4 Biotech Stocks to Buy

When the market environment gets ugly (like now), biotech tends to become a safe-haven

If last week’s marketwide weakness was a prelude to the usual poor performance from stocks in August, then investors may want to think very strategically about the next few weeks.


Specifically, traders may want to limit their list of potential stocks to buy to those areas that can — and do — move independently of the rest of the market. And which stocks might those be? Biotech stocks — and in particular, biotech stocks with a specific reason to rally in the foreseeable future.

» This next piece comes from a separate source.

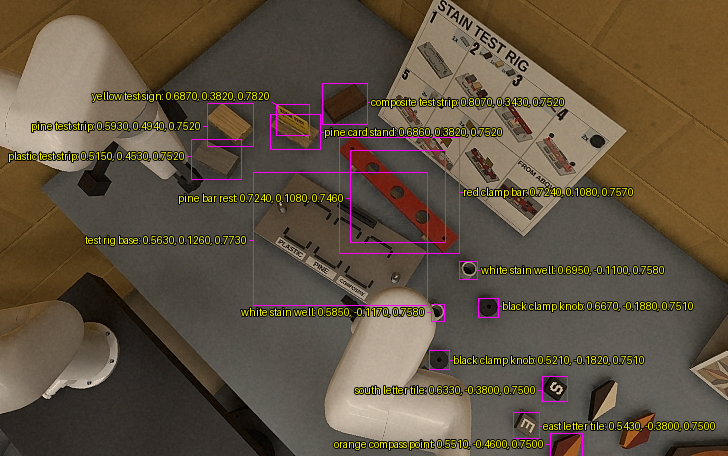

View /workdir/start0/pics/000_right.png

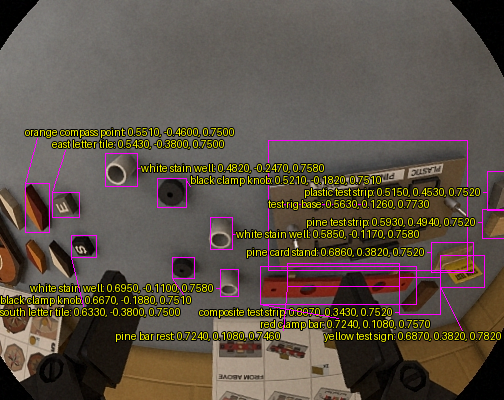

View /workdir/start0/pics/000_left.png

News, drug breakthroughs, and technical catalysts are just a handful of the reasons why these names could move higher even if the broad market is pointed lower this month. If an investor needs a little more direction, however, there are five biotech stocks that look especially promising here and now. In no particular order, here’s a closer look at all of them:

Biocryst Pharmaceutical (BCRX)

BCRX stock

If nothing else, Biocryst Pharmaceutical (BCRX) is a compelling biotech stock trade right now because of its short-squeeze potential. Per numbers reported just a few days ago, the short interest on BCRX had cranked up to an incredible 39.9% of the float. That’s a pretty risky bet — perhaps even flat out bad one — against a biotech stock that has zig-zagged its way to a 700% gain over the past thirteen months, not to mention looks like it’s gunning for another new high.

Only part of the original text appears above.